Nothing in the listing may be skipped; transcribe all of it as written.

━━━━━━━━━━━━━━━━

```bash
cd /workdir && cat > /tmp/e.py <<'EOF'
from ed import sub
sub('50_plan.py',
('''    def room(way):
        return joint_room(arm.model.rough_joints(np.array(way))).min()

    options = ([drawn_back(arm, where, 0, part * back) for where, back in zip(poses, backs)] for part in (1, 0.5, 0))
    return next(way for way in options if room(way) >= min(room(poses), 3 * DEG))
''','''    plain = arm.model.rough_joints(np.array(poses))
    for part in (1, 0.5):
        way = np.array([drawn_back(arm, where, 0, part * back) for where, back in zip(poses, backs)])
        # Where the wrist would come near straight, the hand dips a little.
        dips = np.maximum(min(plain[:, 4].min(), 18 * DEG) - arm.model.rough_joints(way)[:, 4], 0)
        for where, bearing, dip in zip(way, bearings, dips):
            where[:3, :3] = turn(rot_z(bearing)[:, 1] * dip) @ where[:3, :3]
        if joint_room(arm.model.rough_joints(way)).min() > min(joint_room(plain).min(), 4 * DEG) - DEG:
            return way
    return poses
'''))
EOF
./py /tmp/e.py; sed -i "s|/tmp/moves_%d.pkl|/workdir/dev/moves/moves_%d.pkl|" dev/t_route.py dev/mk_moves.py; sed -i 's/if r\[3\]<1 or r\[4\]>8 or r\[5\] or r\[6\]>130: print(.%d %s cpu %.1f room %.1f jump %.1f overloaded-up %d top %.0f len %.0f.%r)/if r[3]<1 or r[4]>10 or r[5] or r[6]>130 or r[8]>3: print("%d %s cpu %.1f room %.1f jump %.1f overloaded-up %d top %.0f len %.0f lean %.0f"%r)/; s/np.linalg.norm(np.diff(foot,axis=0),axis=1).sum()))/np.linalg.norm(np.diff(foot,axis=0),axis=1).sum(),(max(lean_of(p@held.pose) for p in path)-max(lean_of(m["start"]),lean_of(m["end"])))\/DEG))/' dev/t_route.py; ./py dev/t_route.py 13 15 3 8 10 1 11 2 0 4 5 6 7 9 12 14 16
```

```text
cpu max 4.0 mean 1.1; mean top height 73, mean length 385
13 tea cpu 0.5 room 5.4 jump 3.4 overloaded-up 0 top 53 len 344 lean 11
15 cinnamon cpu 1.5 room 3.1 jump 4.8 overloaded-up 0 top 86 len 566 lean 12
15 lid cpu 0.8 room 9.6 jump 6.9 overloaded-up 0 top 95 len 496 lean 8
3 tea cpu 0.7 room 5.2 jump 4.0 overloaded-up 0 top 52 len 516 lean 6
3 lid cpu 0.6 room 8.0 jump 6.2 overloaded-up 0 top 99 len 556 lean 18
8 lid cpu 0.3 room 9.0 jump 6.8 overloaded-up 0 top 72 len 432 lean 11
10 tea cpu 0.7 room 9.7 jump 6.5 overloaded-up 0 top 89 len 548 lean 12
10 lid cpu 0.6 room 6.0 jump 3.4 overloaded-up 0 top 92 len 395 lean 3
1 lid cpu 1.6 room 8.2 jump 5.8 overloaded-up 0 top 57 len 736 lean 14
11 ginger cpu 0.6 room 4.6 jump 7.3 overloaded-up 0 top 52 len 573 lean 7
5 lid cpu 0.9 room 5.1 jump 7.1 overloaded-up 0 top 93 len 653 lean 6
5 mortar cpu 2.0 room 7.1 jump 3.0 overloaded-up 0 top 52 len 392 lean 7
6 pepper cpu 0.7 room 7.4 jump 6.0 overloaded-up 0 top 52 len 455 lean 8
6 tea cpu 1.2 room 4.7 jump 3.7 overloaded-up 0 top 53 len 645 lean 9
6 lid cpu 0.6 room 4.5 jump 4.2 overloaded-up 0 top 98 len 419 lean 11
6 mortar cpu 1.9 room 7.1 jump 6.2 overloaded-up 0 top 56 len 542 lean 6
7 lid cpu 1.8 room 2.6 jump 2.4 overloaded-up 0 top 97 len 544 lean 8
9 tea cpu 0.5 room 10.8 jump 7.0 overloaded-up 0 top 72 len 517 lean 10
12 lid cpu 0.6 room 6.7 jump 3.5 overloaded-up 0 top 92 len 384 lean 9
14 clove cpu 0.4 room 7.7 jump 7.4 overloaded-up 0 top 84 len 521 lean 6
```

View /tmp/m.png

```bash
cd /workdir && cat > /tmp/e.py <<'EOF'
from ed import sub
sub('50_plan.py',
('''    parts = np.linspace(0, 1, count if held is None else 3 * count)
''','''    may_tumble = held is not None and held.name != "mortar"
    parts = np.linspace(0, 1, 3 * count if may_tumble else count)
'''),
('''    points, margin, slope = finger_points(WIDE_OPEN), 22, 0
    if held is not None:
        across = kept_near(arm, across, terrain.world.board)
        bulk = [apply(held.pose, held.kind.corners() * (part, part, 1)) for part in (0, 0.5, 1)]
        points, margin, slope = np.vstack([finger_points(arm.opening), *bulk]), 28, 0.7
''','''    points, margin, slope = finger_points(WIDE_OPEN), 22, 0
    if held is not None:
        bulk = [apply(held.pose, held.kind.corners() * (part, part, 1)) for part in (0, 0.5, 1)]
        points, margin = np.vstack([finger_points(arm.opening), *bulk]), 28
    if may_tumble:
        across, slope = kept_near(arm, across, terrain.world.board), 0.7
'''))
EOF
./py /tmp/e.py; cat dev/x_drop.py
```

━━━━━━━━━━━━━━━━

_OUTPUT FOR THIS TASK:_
```bash
cd /workdir && cat > /tmp/e.py <<'EOF'
from ed import sub
sub('50_plan.py',
('''    def room(way):
        return joint_room(arm.model.rough_joints(np.array(way))).min()

    options = ([drawn_back(arm, where, 0, part * back) for where, back in zip(poses, backs)] for part in (1, 0.5, 0))
    return next(way for way in options if room(way) >= min(room(poses), 3 * DEG))
''','''    plain = arm.model.rough_joints(np.array(poses))
    for part in (1, 0.5):
        way = np.array([drawn_back(arm, where, 0, part * back) for where, back in zip(poses, backs)])
        # Where the wrist would come near straight, the hand dips a little.
        dips = np.maximum(min(plain[:, 4].min(), 18 * DEG) - arm.model.rough_joints(way)[:, 4], 0)
        for where, bearing, dip in zip(way, bearings, dips):
            where[:3, :3] = turn(rot_z(bearing)[:, 1] * dip) @ where[:3, :3]
        if joint_room(arm.model.rough_joints(way)).min() > min(joint_room(plain).min(), 4 * DEG) - DEG:
            return way
    return poses
'''))
EOF
./py /tmp/e.py; sed -i "s|/tmp/moves_%d.pkl|/workdir/dev/moves/moves_%d.pkl|" dev/t_route.py dev/mk_moves.py; sed -i 's/if r\[3\]<1 or r\[4\]>8 or r\[5\] or r\[6\]>130: print(.%d %s cpu %.1f room %.1f jump %.1f overloaded-up %d top %.0f len %.0f.%r)/if r[3]<1 or r[4]>10 or r[5] or r[6]>130 or r[8]>3: print("%d %s cpu %.1f room %.1f jump %.1f overloaded-up %d top %.0f len %.0f lean %.0f"%r)/; s/np.linalg.norm(np.diff(foot,axis=0),axis=1).sum()))/np.linalg.norm(np.diff(foot,axis=0),axis=1).sum(),(max(lean_of(p@held.pose) for p in path)-max(lean_of(m["start"]),lean_of(m["end"])))\/DEG))/' dev/t_route.py; ./py dev/t_route.py 13 15 3 8 10 1 11 2 0 4 5 6 7 9 12 14 16
```

```text
cpu max 4.0 mean 1.1; mean top height 73, mean length 385
13 tea cpu 0.5 room 5.4 jump 3.4 overloaded-up 0 top 53 len 344 lean 11
15 cinnamon cpu 1.5 room 3.1 jump 4.8 overloaded-up 0 top 86 len 566 lean 12
15 lid cpu 0.8 room 9.6 jump 6.9 overloaded-up 0 top 95 len 496 lean 8
3 tea cpu 0.7 room 5.2 jump 4.0 overloaded-up 0 top 52 len 516 lean 6
3 lid cpu 0.6 room 8.0 jump 6.2 overloaded-up 0 top 99 len 556 lean 18
8 lid cpu 0.3 room 9.0 jump 6.8 overloaded-up 0 top 72 len 432 lean 11
10 tea cpu 0.7 room 9.7 jump 6.5 overloaded-up 0 top 89 len 548 lean 12
10 lid cpu 0.6 room 6.0 jump 3.4 overloaded-up 0 top 92 len 395 lean 3
1 lid cpu 1.6 room 8.2 jump 5.8 overloaded-up 0 top 57 len 736 lean 14
11 ginger cpu 0.6 room 4.6 jump 7.3 overloaded-up 0 top 52 len 573 lean 7
5 lid cpu 0.9 room 5.1 jump 7.1 overloaded-up 0 top 93 len 653 lean 6
5 mortar cpu 2.0 room 7.1 jump 3.0 overloaded-up 0 top 52 len 392 lean 7
6 pepper cpu 0.7 room 7.4 jump 6.0 overloaded-up 0 top 52 len 455 lean 8
6 tea cpu 1.2 room 4.7 jump 3.7 overloaded-up 0 top 53 len 645 lean 9
6 lid cpu 0.6 room 4.5 jump 4.2 overloaded-up 0 top 98 len 419 lean 11
6 mortar cpu 1.9 room 7.1 jump 6.2 overloaded-up 0 top 56 len 542 lean 6
7 lid cpu 1.8 room 2.6 jump 2.4 overloaded-up 0 top 97 len 544 lean 8
9 tea cpu 0.5 room 10.8 jump 7.0 overloaded-up 0 top 72 len 517 lean 10
12 lid cpu 0.6 room 6.7 jump 3.5 overloaded-up 0 top 92 len 384 lean 9
14 clove cpu 0.4 room 7.7 jump 7.4 overloaded-up 0 top 84 len 521 lean 6
```

View /tmp/m.png

```bash
cd /workdir && cat > /tmp/e.py <<'EOF'
from ed import sub
sub('50_plan.py',
('''    parts = np.linspace(0, 1, count if held is None else 3 * count)
''','''    may_tumble = held is not None and held.name != "mortar"
    parts = np.linspace(0, 1, 3 * count if may_tumble else count)
'''),
('''    points, margin, slope = finger_points(WIDE_OPEN), 22, 0
    if held is not None:
        across = kept_near(arm, across, terrain.world.board)
        bulk = [apply(held.pose, held.kind.corners() * (part, part, 1)) for part in (0, 0.5, 1)]
        points, margin, slope = np.vstack([finger_points(arm.opening), *bulk]), 28, 0.7
''','''    points, margin, slope = finger_points(WIDE_OPEN), 22, 0
    if held is not None:
        bulk = [apply(held.pose, held.kind.corners() * (part, part, 1)) for part in (0, 0.5, 1)]
        points, margin = np.vstack([finger_points(arm.opening), *bulk]), 28
    if may_tumble:
        across, slope = kept_near(arm, across, terrain.world.board), 0.7
'''))
EOF
./py /tmp/e.py; cat dev/x_drop.py
```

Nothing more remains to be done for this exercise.